Live in the moment, stay focused on the present, exist in real time.
These are philosophical concepts. You might have heard one of these coming from a coach, teacher, yogi, Pilates instructor, maybe a parent. What does it mean? They all want you to stay focused on your tasks, your goals, your or your team’s mission. Sure, staying focused on your tasks helps you reach goals and eventually the mission. But the present, the moment, and real time are only concepts, not reality.
Reality is, due to the physical limits of the speed of light, we always live in the future. The farther away something is, the farther in the past we experience it. Oh, and the farther in the past we appear to it too. Is that weird? So, it would appear everything that experiences the universe experiences it as it was, not as it is. Even having a conversation with someone close is experiencing them as they were milliseconds or nanoseconds ago. That might not cause you to lose sleep, unless you are someone who stresses over the small stuff.
It’s the big picture that illustrates just how limiting the speed of light is. When we look at the nearest star to us (other than the Sun), Proxima Centauri, we see it as it was about 4.2 years ago in our timeframe. A little closer to home, when I observe Neptune, I see it as it was about 4 hours ago. The photons of sunlight reflected from Neptune take that long to reach Earth. At the speed of light!
Even real time clocks are living outside the “now” as they have to execute functions that take nano or femtoseconds. OK, I know, that is irrelevant in our lives. We live comfortably in our time delayed world, but what does that imply for the concept of time?
Time doesn’t stand still. Duh!
There are implications for our understanding of spacetime however, as time is the 4th dimension and linked to space intimately. Gravity and mass are attached at the hip too, and affect spacetime by warping it, affecting the apparent passage of time. In a stronger gravitational field time appears to pass more slowly than in a weaker gravitational field. Clocks on Global Positioning Satellites, in weaker gravity, run faster than those on the ground, so a correction has to be implemented.
Time doesn’t stand still, or does it? Photons propagate at the speed of light and do not experience time so time for them is standing still – so I suppose photons themselves exist in real time. For photons, it’s always now.
So, are photons eternal? Maybe. If photons truly have no mass, it appears they are eternal.
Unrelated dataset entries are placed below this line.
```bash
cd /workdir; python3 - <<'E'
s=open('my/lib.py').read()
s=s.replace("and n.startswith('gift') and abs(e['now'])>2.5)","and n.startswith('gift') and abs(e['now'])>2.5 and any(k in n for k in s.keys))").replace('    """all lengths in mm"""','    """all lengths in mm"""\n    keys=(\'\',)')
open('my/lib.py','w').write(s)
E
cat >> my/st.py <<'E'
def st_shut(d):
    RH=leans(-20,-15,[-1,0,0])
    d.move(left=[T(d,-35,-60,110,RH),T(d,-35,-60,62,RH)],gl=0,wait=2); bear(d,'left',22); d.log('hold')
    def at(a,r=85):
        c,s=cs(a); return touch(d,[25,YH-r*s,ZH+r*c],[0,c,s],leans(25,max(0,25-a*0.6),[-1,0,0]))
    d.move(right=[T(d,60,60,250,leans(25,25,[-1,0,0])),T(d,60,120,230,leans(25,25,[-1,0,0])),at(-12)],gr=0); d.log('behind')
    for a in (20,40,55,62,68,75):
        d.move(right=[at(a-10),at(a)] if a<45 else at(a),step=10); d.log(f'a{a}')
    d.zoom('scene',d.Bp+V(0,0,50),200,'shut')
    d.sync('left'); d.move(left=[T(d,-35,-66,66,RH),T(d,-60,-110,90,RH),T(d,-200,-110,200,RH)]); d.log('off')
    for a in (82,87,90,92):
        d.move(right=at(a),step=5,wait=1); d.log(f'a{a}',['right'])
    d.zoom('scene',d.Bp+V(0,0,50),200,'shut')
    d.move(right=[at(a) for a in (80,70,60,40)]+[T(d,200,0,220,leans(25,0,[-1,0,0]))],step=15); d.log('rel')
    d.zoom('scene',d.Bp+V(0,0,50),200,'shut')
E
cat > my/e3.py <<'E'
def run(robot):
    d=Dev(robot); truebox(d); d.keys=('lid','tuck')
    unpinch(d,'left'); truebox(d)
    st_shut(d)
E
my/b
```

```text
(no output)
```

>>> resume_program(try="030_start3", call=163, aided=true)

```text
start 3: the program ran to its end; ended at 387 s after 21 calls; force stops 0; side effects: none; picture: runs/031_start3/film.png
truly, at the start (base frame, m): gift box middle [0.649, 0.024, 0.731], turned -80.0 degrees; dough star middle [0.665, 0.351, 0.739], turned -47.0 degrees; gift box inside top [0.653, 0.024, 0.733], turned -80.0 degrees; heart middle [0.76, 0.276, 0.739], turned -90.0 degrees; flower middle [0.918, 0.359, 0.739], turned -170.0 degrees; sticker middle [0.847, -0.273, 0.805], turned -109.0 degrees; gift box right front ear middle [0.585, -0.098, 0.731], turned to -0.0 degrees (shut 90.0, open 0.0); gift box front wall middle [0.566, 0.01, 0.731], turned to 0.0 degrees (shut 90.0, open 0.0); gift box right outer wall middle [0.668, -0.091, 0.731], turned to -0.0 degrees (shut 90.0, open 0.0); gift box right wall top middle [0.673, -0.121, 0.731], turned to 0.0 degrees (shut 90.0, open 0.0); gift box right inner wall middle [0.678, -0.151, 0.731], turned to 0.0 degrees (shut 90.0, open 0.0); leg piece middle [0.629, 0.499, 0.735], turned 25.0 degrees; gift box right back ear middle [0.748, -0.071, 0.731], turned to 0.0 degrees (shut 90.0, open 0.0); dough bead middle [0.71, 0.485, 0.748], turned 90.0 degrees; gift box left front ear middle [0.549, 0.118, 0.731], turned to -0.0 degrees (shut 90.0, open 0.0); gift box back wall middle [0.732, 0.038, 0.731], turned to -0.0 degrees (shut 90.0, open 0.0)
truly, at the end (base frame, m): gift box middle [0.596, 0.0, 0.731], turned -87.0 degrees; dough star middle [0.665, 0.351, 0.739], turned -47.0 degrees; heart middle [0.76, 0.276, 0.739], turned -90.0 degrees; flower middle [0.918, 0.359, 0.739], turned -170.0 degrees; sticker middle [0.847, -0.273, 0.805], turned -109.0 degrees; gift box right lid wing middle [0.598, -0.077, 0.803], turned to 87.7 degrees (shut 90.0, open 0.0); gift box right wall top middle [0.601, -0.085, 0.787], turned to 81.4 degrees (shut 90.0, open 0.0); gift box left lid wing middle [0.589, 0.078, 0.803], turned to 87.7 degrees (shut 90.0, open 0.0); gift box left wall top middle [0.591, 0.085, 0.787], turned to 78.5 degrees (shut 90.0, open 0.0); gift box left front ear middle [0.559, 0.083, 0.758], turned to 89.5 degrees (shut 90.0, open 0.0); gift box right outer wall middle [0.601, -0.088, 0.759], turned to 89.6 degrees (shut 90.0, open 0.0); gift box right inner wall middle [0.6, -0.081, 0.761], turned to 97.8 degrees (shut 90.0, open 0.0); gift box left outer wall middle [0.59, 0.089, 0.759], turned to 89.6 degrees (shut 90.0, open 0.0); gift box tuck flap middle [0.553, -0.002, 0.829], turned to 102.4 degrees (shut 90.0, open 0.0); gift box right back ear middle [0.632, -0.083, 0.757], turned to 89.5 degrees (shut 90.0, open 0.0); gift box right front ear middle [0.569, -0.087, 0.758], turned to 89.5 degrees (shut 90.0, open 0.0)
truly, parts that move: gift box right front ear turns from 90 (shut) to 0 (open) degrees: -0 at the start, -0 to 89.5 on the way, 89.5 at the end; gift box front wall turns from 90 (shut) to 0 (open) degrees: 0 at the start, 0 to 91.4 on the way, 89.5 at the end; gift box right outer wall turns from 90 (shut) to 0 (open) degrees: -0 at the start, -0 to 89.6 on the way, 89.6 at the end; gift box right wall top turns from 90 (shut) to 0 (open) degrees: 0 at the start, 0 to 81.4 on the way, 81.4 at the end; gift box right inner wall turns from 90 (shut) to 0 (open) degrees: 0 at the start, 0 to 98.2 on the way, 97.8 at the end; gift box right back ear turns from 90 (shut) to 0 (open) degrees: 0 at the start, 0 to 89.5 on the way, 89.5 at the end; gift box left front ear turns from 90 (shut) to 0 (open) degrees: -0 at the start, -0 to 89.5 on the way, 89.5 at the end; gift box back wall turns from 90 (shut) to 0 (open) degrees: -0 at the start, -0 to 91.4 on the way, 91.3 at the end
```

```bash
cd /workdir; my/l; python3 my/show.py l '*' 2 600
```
But eternity, like infinity, gives astrophysicists the creeps. Like a black hole’s singularity.
I’m not going to worry about it.
What’s in the Sky?
June 30; before sunrise; southwest: Southern Delta Aquariid meteor shower – a bright Moon interferes.
August 01; Full Moon, aka Sturgeon Moon. It’s at perigee (closest to Earth) meaning it’s also a supermoon.
August 03; before sunrise; southwest: A nearly full Moon and Saturn grace the sky.